En otros artículos me he referido a ese episodio de la vida de mi padre y a lo que vino después: varios meses de cárcel; acusaciones falsas (él había sido soldado de la República y había permanecido junto a Julián Besteiro hasta el final de la Guerra, como asimismo explica en sus memorias; había escrito en el Abc republicano de Madrid y había hecho emisiones de radio; pero no más); un pseudojuicio amañado del que tuvo la suerte de salir bien librado por una serie de azares y por la decencia de algunas personas del bando vencedor; las represalias que padeció cuando quedó libre y que no duraron meses, sino largos años. También he tomado prestado este episodio en mi más reciente novela y se lo he atribuido al personaje llamado Juan Deza, padre del narrador, en muchos aspectos -pero sobre todo en lo relativo a esta historia- verdadero trasunto del mío. En esa novela -insisto en que es eso y no una "autoficción" ni nada similar: no basta para calificar así una obra el mero hecho de que contenga elementos procedentes de la realidad, pues, ¿qué novela carece de ellos?-, los dos firmantes de la denuncia contra Juan Deza tienen nombre, son "los nombres de la traición", y esos nombres ficticios -pues están en una ficción- casi coinciden con los de la vida real, lo cual fue lo único que a mi padre no le gustó, porque él siempre los había callado públicamente. "Pero yo no soy tú", recuerdo que le dije, "soy yo ahora quien cuenta la historia, a mi manera y además en una novela, en la que tú no apareces, o, mejor dicho, apareces sólo como inspiración".

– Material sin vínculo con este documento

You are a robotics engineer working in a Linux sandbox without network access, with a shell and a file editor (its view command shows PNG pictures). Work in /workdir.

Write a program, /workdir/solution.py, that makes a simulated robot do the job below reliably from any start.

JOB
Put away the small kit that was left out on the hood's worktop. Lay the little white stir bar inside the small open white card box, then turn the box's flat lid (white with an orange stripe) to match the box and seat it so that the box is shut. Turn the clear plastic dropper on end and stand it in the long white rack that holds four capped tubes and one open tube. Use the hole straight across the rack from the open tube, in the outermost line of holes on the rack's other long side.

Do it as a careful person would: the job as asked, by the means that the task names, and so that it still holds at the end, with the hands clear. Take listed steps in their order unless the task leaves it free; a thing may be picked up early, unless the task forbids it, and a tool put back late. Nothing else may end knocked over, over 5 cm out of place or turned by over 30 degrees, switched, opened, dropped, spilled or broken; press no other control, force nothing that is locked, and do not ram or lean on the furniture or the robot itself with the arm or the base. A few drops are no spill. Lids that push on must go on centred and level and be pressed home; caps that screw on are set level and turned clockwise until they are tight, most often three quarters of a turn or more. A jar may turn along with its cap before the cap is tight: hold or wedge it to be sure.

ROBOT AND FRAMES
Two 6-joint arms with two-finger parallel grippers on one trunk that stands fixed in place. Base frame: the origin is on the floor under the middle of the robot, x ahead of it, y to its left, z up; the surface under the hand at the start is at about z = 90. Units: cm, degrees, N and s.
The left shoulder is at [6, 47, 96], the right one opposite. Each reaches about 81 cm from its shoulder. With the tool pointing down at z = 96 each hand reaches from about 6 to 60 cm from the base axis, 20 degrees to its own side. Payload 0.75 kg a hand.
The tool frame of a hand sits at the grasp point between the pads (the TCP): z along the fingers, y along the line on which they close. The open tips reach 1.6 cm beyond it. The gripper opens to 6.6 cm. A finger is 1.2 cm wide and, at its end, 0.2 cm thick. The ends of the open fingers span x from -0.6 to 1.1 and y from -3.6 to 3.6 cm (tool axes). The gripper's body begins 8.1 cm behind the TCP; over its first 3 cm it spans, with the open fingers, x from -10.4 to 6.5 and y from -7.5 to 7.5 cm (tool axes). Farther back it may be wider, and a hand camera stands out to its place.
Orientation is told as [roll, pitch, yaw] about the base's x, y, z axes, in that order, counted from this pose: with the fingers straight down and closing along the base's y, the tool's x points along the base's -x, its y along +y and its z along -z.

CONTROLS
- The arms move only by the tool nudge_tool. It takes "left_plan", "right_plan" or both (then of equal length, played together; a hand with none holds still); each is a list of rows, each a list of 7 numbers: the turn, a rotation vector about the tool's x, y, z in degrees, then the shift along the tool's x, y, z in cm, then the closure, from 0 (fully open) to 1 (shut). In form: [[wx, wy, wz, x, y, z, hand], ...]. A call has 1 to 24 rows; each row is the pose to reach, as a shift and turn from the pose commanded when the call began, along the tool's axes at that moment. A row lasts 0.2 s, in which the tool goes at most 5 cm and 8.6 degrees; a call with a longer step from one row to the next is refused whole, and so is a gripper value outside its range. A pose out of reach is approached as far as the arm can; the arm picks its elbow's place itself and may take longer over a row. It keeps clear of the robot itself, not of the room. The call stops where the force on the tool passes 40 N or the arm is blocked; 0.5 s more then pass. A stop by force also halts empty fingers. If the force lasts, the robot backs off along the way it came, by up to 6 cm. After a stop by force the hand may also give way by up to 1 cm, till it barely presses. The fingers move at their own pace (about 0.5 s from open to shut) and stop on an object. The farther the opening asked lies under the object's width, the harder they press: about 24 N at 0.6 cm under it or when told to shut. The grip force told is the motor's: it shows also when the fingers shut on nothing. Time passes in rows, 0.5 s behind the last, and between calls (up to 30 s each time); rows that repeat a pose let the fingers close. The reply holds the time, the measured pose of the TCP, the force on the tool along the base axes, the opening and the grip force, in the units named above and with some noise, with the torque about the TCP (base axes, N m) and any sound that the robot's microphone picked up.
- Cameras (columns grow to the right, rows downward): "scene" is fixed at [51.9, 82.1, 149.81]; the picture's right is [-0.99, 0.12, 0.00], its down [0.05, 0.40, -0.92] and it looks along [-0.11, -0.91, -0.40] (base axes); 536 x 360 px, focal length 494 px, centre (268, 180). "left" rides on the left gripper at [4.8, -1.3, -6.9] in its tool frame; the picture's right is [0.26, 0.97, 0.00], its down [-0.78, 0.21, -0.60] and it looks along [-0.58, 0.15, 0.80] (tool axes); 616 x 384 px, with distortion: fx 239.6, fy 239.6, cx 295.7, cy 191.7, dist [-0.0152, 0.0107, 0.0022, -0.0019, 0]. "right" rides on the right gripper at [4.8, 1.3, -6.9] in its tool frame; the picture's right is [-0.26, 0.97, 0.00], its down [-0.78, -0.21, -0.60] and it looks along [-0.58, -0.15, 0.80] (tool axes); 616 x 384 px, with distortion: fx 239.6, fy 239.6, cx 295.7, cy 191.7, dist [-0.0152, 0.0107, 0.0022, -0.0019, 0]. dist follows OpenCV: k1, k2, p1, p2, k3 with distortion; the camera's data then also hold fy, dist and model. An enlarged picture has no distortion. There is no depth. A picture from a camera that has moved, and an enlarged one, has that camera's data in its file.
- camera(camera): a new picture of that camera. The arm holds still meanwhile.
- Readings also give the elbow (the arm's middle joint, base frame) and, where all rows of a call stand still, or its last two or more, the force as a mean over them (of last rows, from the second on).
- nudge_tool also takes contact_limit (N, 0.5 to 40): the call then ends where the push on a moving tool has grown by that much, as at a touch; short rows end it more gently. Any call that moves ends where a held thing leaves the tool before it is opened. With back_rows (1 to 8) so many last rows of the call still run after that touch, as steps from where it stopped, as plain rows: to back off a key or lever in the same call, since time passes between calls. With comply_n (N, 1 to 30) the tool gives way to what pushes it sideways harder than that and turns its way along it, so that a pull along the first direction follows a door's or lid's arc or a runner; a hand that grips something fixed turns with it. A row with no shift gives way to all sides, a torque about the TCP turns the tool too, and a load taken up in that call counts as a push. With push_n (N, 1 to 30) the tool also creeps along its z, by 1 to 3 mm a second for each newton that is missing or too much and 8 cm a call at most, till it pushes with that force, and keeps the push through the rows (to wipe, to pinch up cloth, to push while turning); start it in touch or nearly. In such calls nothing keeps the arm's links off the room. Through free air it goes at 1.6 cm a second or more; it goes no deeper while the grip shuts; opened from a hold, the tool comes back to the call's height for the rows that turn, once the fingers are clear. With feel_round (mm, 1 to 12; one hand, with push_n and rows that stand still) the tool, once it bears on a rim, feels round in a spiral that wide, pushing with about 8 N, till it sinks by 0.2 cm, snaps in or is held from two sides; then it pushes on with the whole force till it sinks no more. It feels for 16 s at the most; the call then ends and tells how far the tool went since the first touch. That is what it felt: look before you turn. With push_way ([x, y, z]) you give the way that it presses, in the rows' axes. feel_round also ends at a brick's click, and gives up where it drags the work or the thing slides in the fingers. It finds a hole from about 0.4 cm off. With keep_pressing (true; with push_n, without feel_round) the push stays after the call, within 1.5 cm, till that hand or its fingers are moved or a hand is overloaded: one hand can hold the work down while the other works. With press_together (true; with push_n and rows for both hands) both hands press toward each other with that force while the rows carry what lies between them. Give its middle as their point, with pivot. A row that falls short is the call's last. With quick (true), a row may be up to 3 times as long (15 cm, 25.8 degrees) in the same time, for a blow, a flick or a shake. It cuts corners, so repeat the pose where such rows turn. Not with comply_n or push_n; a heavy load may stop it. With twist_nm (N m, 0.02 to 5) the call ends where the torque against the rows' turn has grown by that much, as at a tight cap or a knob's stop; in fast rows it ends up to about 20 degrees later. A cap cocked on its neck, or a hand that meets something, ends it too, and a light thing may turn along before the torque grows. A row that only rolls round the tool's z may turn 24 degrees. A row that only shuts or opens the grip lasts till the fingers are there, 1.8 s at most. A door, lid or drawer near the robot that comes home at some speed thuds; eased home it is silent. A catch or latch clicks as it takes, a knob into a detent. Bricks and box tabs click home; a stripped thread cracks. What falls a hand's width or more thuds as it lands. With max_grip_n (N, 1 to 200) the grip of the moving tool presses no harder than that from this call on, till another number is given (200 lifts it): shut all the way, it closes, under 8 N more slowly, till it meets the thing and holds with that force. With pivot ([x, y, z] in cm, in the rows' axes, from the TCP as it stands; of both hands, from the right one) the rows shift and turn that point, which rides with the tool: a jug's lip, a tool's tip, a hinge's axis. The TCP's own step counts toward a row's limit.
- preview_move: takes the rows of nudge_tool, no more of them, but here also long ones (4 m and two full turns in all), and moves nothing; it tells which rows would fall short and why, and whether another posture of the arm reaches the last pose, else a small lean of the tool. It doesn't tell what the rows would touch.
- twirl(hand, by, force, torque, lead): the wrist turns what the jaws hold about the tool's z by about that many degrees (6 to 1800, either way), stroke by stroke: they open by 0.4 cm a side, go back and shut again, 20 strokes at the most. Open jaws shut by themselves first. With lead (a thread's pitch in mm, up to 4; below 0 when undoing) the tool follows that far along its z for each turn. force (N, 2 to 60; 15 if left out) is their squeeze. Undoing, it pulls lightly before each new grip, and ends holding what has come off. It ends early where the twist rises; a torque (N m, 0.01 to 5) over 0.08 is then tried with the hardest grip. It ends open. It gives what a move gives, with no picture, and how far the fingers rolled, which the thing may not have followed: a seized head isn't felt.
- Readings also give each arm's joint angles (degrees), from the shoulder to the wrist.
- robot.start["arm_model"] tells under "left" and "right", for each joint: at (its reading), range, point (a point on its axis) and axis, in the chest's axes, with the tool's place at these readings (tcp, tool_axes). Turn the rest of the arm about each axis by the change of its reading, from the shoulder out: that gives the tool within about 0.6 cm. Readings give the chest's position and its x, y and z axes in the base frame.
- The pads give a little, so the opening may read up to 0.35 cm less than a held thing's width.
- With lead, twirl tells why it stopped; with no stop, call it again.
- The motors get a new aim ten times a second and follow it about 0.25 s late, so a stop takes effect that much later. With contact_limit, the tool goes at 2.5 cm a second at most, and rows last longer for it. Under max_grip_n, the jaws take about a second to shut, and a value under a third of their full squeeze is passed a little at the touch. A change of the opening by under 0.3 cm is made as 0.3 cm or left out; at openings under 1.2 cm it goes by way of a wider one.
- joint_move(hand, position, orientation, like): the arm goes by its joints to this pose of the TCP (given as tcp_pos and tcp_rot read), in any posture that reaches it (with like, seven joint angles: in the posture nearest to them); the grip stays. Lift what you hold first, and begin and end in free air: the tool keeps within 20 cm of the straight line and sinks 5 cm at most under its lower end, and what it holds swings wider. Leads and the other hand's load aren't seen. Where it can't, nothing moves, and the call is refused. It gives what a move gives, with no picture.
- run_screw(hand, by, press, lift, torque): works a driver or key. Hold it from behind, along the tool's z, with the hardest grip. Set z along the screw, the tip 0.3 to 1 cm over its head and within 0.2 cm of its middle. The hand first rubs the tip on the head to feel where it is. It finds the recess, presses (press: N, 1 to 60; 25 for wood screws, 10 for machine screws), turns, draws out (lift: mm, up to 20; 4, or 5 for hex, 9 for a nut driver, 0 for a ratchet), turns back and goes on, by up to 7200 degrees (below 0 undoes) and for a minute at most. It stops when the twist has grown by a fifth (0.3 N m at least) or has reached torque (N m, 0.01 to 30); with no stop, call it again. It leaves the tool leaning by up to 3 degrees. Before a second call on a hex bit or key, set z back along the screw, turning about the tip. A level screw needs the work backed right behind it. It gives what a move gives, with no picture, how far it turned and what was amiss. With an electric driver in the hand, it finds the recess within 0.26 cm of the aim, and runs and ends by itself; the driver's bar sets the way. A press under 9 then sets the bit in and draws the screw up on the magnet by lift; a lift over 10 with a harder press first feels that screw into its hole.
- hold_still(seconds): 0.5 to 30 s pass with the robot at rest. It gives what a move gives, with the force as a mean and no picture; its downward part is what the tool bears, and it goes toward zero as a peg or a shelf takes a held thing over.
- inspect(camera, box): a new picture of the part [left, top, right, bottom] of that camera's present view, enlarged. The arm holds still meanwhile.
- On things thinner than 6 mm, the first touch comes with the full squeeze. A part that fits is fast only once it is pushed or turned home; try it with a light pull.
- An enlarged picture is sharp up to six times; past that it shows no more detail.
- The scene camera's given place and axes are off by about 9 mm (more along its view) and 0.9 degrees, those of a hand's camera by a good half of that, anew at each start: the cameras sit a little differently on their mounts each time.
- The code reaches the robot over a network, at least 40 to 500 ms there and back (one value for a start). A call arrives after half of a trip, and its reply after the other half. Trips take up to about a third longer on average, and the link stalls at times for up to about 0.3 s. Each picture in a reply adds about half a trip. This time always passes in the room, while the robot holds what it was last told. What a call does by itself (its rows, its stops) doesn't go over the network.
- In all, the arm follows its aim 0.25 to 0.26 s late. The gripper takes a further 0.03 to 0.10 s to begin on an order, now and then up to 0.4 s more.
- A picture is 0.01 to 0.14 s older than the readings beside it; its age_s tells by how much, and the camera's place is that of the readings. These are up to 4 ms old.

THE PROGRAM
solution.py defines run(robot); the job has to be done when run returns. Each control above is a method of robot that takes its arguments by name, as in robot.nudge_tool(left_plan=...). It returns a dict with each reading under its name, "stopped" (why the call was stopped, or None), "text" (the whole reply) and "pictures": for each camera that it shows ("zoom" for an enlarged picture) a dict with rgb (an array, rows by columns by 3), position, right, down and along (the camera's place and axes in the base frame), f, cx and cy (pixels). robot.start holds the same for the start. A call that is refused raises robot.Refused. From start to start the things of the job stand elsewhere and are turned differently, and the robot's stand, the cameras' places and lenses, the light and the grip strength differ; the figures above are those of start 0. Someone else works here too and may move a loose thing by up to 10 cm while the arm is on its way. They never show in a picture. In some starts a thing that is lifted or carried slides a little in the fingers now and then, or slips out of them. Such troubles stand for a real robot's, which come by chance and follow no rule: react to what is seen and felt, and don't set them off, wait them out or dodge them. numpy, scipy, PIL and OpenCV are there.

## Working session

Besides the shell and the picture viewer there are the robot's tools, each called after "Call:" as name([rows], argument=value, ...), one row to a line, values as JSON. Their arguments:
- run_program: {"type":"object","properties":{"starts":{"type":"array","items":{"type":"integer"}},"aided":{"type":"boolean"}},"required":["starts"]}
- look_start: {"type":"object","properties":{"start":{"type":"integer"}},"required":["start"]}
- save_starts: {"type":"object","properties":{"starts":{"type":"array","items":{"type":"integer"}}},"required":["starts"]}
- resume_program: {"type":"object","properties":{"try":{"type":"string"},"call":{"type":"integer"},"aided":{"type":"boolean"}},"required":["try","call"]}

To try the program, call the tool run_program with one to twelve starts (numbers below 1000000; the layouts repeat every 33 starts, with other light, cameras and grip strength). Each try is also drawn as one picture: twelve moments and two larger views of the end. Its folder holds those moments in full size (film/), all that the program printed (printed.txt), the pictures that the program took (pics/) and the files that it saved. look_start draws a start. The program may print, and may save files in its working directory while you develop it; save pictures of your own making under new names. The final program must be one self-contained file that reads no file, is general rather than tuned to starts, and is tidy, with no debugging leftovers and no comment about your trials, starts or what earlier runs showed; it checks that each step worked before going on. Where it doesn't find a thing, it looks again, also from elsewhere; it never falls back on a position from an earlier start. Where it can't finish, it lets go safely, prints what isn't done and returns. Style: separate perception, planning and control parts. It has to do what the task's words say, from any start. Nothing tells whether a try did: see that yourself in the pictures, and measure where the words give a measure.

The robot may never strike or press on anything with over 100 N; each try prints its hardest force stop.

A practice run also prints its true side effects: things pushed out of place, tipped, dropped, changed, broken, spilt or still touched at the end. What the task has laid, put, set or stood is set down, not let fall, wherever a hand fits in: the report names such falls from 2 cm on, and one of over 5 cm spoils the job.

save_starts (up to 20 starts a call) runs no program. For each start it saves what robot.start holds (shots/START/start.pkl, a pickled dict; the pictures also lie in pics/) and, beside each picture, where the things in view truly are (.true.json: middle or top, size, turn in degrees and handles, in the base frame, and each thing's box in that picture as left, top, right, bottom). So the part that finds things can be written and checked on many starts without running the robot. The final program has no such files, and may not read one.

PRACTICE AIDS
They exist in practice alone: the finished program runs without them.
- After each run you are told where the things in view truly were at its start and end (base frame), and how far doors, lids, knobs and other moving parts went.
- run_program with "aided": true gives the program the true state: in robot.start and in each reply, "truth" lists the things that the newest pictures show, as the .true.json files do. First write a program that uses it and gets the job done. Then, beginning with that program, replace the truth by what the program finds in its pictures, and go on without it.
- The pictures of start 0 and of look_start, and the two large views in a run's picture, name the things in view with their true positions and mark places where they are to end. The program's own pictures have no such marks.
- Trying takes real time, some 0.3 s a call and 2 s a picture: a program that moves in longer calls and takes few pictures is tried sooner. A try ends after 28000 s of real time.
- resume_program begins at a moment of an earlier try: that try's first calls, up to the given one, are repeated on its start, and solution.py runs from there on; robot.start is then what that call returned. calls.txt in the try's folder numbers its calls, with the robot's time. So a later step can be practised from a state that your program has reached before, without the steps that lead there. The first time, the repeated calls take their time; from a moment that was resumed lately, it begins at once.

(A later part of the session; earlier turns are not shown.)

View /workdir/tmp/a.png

En Una vida presente, él se limitó a escribir lo que sigue: "… Me habían llegado noticias indirectas, procedentes de la zona 'nacional', de que un amigo y compañero de Instituto y Universidad, de cuyo nombre no quiero acordarme, estaba dedicado a una campaña de denuncia contra mí. Era tan incomprensible como peligroso. Por diversos caminos me fui dando cuenta del alcance de la empresa. Había movilizado a un profesor de reconocido fanatismo para que firmase una denuncia que tendría más valor que la suya; buscó 'testigos de cargo' para sustentarla … No me avenía a abandonar España; le tenía demasiado apego, y solamente un peligro mortal y casi seguro me hubiese movido a ello; recordaba la frase de Danton: 'No se puede uno llevar a la patria en las suelas de los zapatos'. Aunque no me hacía grandes ilusiones sobre mí mismo, pensaba que si los que tienen capacidad de expresión abandonan a su pueblo, es muy difícil que no decaiga, que pueda levantarse".

Hace tres domingos, este diario publicaba un largo reportaje de Jacinto Antón titulado "Himmler buscó la raza aria en España" y subtitulado "Nazis y arqueólogos franquistas colaboraron para justificar sus abominables teorías", en el que se daba cuenta de las investigaciones del historiador Francisco Gracia sobre "las estrechas y profundas relaciones entre la arqueología española y la Deutsches Ahnenerbe (Herencia Ancestral Alemana)", dependiente de las SS, "que pone los pelos de punta". Lo ilustraban tres fotos, y en las tres se veía al principal arqueólogo español de la época, en dos de ellas al lado de Himmler y en actitud obsequiosa. Este compatriota, se relataba, adscrito a Falange y a la sazón Comisario General de Excavaciones, le tenía tal admiración al organizador de los campos de concentración que, amén de trabar amistad y cartearse profusamente con él, le solicitó que le enviara una foto dedicada. No pude por menos de mirar con extrema atención las tres imágenes y el rostro de aquel hombre, porque no otro fue que el "profesor de reconocido fanatismo" que, sin siquiera conocer personalmente a mi padre, se avino a firmar la denuncia de 1939 contra él, para así darle "más valor". Le llevaba nueve años, el arqueólogo a mi padre, que entonces tenía veinticuatro. Tenía yo diecisiete recién cumplidos cuando en 1968 entré en la Facultad de Filosofía y Letras. Aquel hombre era todavía catedrático entonces, y podría haberme tocado como profesor, de haber yo caído en un grupo distinto del que elegí. Habría tenido su gracia, o no sé si gracia es la palabra.